The Supreme Court refused to retroactively apply its Ring vs. Arizona decision which held that juries, not judges, must decide facts used to determine the death penalty, to more than 100 similar cases pending around the country:

The 5-4 decision spares at least four states from having to decide whether to spend millions of dollars for new sentencing hearings or consent to prison sentences for the convicted killers. It was issued on the two-year anniversary of the Supreme Court's ruling that the constitutional right to a trial by jury means that jurors should weigh factors that determine whether a particular killing merits death or life in prison. Justices said in the follow-up decision that the 2002 ruling does not apply retroactively.

....The ultimate question for the Supreme Court, which does not automatically make its rulings retroactive, was whether this one involved "watershed" rules. It did not, said Justice Antonin Scalia, writing for the court. "The right to jury trial is fundamental to our system of criminal procedure, and states are bound to enforce the Sixth Amendment's guarantees as we interpret them," Scalia wrote.

It does not follow, however, that when a defendant has had a full trial and has lost the appeal of his conviction "he may nonetheless continue to litigate his claims indefinitely on hopes that we will one day have a change of heart," Scalia wrote.

The dissenters: John Paul Stevens, David H. Souter, Ruth Bader Ginsburg and Stephen Breyer. Ginsburg authored the 2002 Ring decision. The opinion (html) is here. (Schriro v. Summerlin).

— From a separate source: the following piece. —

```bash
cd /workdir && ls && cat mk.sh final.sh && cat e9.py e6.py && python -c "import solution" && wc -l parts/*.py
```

Update: The decision could spell trouble for Mumia. We received this by email from Karl at Capital Defense Weekly:

Just a quick heads up, the decision today by the SCOTUS in Beard v. Banks spells potentially new trouble for Mumia. The question in Beard v. Banks was
whether Mills v. Maryland was retroactively applicable. The SCOTUS answered today that it is not.

The federal district granted Mumia relief on the Mills claiming, holding, contrary to the SCOTUS's conclusion today, that it was. Put another way, the SCOTUS effectively reinstated Mumia's death sentence unless the Third Circuit (where the case is now pending) finds a new ground on which to grant relief.